| I'm just beginning my road down the path of learning Lisp. My plan for learning is: 1. Read the Practical Common Lisp chapters which introduce Lisp features. 2. Write a web application using Common Lisp (Hunchentoot/Postmodern). After all, the only way to learn a language is to use a language. 3. Re-read Practical Common Lisp and/or other Lisp books. I realize that I won't remember 90% of the material read in Practical Common Lisp in Step 1. However, I'm hoping that I can get an overview of the features available in the language to help design a better web application. Knowing some names of features like CLOS, cons cells, plists, alists (and others that I haven't gotten to yet) will just make it easier for me to search for help when I run into problems.
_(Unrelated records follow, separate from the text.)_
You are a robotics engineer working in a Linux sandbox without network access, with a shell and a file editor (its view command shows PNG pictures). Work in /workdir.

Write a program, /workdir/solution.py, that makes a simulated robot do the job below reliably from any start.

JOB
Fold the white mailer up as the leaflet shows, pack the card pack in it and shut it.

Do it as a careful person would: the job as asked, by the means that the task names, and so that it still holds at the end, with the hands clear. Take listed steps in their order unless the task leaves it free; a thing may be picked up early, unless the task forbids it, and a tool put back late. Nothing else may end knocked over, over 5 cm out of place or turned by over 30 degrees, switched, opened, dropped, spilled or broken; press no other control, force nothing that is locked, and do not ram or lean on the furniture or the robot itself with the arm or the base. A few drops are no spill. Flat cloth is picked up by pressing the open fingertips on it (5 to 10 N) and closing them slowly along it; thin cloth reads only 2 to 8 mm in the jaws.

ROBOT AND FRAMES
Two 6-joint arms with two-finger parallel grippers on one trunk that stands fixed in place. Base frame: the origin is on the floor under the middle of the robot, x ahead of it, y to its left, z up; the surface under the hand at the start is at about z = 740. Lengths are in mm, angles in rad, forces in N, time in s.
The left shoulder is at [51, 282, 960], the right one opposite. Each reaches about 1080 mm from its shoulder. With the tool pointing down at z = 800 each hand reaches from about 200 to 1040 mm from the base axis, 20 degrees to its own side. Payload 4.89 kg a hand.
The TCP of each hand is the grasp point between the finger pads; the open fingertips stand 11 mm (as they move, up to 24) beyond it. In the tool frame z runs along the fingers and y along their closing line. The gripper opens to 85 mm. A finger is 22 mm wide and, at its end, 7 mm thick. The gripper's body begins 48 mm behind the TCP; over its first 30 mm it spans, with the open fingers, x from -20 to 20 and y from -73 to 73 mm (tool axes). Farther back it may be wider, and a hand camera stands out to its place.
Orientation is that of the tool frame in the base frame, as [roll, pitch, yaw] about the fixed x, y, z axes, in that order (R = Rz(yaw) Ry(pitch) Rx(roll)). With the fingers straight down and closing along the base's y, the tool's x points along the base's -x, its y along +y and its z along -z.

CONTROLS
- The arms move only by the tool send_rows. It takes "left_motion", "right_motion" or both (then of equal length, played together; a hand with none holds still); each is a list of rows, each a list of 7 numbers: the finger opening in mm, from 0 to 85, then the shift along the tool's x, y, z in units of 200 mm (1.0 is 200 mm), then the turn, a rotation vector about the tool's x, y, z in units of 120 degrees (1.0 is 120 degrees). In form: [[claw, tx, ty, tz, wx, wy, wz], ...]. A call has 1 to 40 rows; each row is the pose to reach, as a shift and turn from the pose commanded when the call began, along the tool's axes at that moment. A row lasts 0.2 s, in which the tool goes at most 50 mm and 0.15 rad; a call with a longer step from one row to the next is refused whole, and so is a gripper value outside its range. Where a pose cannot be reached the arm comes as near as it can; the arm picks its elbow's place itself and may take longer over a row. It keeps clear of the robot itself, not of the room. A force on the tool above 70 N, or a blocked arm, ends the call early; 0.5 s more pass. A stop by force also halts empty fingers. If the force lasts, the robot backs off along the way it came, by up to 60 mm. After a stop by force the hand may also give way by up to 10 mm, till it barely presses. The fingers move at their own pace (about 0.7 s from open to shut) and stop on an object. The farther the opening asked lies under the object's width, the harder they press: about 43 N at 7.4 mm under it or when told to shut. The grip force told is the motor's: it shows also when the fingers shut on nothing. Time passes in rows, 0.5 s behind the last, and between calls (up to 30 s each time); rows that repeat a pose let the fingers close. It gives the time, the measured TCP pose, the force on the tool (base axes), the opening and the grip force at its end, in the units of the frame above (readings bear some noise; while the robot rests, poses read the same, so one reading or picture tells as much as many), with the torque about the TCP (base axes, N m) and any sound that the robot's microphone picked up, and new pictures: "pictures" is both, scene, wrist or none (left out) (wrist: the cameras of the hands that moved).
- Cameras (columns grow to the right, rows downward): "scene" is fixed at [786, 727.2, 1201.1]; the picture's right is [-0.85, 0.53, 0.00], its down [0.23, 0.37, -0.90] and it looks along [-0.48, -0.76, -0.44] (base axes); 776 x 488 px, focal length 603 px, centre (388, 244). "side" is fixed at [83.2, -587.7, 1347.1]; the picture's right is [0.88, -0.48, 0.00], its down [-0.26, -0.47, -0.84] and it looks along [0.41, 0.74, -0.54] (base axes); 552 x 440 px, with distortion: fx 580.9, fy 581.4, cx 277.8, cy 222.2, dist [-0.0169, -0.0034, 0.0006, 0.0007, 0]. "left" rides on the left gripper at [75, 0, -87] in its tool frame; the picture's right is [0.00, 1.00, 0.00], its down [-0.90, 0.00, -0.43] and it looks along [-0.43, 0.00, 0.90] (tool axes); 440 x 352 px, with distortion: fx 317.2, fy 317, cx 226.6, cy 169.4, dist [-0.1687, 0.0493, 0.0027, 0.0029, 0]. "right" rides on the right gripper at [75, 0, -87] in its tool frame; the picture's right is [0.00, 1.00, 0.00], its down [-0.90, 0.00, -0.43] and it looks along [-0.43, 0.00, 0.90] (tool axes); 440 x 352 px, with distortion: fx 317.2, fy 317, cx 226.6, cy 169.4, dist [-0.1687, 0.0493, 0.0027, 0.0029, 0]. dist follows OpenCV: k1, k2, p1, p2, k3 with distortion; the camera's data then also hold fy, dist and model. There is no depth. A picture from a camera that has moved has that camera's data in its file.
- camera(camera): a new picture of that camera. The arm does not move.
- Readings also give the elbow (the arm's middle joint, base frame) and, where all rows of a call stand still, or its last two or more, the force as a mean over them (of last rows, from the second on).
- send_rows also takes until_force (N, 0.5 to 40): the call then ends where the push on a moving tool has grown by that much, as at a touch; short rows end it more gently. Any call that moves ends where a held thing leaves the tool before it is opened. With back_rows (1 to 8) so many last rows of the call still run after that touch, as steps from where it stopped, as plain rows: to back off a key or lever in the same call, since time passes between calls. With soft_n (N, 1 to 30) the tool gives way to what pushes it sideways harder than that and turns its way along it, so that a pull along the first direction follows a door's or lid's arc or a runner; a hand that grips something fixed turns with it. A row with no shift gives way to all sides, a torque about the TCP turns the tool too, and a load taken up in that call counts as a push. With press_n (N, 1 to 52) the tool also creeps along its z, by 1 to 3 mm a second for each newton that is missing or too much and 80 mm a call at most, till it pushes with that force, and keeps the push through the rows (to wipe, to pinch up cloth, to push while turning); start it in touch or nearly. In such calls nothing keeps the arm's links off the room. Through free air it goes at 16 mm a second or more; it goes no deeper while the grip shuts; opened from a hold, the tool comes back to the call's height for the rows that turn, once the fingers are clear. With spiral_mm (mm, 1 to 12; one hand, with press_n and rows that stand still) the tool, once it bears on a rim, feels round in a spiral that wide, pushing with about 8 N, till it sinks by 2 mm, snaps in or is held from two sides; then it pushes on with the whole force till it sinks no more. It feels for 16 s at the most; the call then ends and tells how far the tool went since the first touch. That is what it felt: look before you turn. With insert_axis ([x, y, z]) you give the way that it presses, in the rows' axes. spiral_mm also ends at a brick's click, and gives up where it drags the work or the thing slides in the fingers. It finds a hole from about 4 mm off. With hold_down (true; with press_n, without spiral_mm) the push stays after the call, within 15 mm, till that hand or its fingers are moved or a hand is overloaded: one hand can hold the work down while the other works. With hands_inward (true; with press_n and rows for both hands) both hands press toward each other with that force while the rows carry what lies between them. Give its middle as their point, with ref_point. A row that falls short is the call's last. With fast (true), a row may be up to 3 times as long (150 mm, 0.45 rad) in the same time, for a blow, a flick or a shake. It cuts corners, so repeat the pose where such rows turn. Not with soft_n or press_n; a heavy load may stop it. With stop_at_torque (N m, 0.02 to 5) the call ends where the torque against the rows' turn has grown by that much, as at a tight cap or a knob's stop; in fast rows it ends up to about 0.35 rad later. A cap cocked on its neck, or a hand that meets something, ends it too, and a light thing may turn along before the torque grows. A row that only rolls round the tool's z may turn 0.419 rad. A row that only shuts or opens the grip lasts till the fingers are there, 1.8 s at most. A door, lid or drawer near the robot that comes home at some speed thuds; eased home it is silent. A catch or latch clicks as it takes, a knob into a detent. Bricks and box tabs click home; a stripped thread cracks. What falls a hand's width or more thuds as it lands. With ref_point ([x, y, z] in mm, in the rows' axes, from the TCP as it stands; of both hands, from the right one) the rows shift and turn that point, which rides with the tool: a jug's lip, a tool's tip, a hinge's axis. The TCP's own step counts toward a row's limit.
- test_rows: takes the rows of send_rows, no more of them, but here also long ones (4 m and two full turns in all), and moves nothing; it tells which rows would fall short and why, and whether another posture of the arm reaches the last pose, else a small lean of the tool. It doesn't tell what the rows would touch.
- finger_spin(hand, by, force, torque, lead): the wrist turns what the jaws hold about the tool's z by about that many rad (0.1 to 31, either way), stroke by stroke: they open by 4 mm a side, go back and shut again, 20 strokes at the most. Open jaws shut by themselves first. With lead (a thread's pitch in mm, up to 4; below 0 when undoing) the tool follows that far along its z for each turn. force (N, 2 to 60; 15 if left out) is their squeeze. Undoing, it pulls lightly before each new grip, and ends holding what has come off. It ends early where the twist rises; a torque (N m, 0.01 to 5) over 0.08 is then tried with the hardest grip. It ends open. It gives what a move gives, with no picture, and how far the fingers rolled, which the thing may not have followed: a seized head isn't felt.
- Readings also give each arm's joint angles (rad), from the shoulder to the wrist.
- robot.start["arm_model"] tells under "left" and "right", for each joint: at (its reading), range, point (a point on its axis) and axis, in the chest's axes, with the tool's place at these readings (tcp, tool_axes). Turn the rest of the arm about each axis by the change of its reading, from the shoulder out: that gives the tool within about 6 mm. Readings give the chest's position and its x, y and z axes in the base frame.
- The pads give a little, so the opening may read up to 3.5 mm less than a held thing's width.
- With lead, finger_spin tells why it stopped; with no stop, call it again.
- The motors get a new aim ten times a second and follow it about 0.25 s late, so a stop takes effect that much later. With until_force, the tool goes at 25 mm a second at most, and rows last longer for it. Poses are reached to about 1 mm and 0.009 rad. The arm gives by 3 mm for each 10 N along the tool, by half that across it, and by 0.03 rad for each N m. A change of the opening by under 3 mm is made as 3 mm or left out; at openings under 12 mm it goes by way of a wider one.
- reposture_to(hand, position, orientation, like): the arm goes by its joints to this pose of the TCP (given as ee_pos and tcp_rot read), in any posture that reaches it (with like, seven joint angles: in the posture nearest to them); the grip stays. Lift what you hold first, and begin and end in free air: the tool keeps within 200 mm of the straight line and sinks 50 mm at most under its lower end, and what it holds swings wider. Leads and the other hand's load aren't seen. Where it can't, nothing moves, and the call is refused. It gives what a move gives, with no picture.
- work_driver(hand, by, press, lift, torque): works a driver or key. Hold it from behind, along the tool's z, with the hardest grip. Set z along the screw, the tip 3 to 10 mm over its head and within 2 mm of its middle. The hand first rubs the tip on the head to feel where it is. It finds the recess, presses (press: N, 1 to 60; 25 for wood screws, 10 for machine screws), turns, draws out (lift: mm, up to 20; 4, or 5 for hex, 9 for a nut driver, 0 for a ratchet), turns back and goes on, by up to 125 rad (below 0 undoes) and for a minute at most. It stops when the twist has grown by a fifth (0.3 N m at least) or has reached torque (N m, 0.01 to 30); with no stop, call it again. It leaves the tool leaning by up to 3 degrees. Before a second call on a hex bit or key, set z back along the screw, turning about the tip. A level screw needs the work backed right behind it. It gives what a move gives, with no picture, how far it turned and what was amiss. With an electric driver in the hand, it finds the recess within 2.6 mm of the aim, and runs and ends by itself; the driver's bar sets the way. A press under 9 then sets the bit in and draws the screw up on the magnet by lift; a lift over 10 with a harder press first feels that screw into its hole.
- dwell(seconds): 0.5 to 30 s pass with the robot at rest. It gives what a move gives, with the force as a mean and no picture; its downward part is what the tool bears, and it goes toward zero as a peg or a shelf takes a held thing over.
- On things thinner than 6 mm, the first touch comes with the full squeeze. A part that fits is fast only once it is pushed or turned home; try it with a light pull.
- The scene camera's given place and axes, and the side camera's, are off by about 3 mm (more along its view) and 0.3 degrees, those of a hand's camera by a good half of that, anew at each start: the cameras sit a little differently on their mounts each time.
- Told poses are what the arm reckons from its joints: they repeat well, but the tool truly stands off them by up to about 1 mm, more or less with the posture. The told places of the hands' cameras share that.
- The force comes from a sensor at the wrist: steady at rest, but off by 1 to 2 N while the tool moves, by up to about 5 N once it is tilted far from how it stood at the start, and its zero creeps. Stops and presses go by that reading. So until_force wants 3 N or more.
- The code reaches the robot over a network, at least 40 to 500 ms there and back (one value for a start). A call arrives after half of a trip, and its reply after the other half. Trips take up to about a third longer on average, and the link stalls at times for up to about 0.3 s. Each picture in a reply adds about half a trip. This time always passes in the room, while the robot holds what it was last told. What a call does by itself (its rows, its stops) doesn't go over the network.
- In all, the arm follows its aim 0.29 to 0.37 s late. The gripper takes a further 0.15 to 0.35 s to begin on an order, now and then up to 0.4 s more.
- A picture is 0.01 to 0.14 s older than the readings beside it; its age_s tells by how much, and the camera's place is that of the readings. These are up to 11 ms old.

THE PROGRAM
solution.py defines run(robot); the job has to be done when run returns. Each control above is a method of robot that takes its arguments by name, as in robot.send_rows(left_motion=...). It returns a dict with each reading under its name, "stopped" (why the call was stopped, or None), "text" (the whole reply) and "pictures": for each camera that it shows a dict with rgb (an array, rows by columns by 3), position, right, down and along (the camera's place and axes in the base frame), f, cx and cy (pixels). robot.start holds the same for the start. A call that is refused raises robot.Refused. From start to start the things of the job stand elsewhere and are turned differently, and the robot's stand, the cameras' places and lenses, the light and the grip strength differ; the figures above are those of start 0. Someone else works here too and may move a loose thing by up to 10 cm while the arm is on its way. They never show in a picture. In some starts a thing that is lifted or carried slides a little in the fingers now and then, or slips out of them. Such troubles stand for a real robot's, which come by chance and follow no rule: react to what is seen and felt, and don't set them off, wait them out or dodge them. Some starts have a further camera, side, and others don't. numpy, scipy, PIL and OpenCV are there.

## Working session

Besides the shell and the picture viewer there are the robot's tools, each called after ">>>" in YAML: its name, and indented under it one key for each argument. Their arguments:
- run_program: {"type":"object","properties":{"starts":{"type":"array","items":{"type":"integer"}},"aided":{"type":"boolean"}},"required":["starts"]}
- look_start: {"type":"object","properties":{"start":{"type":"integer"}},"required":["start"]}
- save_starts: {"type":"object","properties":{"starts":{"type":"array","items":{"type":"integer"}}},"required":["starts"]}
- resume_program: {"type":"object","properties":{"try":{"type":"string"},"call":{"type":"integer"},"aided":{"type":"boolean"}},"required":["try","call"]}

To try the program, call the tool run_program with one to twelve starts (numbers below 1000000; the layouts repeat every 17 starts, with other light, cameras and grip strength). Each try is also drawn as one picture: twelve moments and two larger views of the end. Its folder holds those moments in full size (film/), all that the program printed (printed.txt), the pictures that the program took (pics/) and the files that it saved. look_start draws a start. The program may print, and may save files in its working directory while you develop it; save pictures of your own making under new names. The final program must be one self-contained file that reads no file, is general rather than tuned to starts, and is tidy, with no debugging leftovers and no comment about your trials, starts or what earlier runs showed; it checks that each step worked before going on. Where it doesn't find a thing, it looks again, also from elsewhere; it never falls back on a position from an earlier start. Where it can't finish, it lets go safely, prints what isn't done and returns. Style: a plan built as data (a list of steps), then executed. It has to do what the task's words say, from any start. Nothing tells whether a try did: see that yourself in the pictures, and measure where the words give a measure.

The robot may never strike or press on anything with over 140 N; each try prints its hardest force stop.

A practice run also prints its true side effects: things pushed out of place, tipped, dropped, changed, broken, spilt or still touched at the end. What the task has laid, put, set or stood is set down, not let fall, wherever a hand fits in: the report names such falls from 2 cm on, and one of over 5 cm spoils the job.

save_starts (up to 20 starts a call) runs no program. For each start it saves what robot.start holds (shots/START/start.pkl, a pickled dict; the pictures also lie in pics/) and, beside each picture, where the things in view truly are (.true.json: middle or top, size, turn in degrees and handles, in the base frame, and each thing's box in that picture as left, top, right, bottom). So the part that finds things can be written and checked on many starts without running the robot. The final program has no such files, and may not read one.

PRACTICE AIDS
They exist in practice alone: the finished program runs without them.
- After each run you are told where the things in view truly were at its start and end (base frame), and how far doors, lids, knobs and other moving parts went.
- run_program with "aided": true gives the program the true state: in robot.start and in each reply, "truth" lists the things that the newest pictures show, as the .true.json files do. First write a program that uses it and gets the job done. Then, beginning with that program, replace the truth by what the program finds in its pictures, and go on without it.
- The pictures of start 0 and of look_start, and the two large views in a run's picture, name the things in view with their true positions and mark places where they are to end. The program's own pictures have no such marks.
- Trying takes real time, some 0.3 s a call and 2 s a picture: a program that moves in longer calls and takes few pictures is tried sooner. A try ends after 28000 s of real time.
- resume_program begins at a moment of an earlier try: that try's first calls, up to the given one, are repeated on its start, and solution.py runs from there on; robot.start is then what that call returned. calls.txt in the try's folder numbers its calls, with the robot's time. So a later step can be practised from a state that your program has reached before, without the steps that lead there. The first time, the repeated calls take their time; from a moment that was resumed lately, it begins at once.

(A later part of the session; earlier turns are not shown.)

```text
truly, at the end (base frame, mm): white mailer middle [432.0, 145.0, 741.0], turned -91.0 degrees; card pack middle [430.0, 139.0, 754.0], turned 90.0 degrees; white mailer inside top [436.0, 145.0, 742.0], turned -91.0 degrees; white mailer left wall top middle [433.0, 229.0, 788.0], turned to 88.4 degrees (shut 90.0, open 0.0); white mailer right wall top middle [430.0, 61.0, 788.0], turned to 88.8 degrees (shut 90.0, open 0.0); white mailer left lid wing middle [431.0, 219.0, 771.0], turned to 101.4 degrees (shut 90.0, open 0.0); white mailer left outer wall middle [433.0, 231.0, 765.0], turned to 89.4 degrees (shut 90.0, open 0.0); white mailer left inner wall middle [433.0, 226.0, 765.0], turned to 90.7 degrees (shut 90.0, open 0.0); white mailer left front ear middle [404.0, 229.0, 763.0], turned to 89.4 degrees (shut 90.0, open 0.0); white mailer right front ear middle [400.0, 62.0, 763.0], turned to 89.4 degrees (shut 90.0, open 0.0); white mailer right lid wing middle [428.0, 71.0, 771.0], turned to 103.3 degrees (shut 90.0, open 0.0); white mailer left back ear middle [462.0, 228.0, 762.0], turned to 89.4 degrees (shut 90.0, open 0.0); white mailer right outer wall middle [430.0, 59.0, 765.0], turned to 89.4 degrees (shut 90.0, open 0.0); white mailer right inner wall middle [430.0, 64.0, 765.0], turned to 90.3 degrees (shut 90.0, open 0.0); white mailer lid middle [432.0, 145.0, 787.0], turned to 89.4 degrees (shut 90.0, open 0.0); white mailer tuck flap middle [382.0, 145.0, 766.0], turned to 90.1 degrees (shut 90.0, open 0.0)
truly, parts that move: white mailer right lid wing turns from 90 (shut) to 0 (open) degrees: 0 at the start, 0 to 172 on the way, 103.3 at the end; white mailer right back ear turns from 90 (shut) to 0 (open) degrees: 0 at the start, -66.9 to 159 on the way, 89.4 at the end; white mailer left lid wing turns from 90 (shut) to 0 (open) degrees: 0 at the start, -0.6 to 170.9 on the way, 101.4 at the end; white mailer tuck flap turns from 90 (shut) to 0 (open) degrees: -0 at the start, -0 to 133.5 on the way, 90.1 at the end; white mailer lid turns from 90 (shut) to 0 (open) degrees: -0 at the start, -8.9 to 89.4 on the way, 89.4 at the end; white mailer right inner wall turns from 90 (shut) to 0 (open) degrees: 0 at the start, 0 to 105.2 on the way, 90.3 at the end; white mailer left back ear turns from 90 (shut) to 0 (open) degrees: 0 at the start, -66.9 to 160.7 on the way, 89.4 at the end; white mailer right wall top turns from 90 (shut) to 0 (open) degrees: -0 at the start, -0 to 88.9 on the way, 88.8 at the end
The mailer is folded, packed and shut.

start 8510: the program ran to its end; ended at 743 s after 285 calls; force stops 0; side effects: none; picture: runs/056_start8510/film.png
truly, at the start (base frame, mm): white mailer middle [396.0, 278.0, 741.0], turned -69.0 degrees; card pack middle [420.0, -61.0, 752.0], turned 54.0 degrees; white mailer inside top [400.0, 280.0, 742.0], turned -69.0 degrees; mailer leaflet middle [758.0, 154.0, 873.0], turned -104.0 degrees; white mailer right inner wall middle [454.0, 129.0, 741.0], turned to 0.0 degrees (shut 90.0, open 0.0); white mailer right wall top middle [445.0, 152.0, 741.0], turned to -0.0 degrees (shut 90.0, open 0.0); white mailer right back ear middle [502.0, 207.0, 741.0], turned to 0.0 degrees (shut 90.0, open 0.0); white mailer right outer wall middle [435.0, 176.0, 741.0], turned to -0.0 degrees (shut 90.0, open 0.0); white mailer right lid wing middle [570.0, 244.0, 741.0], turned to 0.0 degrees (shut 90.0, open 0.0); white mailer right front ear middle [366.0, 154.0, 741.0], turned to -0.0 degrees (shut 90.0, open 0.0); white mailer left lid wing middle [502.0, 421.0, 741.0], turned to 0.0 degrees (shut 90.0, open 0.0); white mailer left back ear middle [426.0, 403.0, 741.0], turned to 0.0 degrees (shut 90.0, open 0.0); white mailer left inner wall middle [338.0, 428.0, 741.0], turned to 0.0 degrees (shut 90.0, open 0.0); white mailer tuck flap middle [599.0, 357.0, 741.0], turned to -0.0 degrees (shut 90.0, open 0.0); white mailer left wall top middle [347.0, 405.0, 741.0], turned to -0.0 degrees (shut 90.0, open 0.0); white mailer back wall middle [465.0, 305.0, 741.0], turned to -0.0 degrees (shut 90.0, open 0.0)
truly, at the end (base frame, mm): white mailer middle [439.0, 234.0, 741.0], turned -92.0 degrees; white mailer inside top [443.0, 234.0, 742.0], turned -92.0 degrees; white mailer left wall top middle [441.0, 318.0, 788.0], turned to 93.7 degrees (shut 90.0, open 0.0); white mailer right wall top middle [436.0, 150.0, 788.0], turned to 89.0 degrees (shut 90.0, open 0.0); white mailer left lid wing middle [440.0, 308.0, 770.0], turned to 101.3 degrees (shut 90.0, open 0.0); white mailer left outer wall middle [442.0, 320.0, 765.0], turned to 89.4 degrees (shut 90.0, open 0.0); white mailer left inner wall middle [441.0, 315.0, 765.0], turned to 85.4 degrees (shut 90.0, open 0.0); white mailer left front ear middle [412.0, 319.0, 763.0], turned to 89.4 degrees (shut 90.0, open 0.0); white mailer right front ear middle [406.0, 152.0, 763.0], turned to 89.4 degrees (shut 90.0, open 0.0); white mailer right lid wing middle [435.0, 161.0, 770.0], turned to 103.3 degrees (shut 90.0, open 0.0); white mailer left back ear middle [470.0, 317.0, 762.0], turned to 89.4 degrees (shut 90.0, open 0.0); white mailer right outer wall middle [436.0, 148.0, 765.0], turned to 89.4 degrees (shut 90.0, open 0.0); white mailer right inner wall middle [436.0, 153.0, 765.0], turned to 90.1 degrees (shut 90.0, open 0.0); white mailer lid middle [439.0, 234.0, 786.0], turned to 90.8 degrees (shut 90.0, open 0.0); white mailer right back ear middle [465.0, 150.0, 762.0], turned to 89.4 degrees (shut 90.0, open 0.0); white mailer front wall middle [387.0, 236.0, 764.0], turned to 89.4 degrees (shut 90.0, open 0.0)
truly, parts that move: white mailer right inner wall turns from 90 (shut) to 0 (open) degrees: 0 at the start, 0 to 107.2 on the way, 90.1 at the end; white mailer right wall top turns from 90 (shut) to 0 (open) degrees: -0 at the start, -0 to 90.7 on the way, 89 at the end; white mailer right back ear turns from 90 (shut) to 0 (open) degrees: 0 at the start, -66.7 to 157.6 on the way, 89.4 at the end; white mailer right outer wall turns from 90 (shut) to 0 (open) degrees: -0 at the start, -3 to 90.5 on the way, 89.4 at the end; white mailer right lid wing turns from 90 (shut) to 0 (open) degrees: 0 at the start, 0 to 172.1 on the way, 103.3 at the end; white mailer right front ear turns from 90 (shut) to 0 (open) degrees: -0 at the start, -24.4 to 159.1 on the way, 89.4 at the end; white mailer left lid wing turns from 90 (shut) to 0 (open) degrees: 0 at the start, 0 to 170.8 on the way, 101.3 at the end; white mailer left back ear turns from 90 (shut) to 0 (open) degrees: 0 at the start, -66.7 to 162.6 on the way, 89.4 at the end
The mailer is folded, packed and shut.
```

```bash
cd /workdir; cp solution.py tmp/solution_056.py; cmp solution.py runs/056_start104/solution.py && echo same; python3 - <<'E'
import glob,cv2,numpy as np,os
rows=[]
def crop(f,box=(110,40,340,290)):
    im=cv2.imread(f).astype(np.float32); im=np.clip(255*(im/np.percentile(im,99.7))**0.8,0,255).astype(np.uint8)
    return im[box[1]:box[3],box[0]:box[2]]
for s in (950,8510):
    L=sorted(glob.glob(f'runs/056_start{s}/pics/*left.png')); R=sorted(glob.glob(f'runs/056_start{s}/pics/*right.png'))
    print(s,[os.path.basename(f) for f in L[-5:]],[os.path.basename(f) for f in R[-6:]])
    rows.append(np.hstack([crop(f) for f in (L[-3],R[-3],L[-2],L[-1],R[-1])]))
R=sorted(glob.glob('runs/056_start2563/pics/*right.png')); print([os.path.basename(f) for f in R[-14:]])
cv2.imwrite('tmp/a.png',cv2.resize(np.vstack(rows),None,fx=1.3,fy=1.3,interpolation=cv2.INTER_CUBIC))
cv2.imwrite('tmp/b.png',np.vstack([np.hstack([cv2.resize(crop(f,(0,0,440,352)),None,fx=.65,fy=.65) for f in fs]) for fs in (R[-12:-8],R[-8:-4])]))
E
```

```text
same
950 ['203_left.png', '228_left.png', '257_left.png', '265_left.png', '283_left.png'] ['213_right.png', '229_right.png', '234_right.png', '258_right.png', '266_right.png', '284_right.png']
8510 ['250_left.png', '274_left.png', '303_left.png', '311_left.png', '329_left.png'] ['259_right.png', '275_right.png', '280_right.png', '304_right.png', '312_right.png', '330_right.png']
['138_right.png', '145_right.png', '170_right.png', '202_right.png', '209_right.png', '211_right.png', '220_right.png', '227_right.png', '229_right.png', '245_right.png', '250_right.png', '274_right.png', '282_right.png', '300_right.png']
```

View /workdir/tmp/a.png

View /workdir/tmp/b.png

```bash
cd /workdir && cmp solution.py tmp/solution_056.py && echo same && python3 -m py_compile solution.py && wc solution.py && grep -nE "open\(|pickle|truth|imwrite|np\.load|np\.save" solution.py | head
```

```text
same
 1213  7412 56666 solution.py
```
If anyone has any references to good materials for the following: - Learning Common Lisp - Creating CL applications using Hunchentoot and/or Postmodern - Quality Common Lisp API specs - Any other tips for an aspiring Lisper I'd be grateful for any additional information that might help me along the way. |
Books: there is also Graham's "ANSI Common Lisp", which has a different approach from PCL; I found it clearer as first text (but PCL is a necessary reading anyway, for various reasons). But it's a matter of cognitive styles, start from the one that you prefer.
Absolutely download the Common Lisp Hyperspec and familiarize with it. Is the main everyday referemce tool of any CLisper.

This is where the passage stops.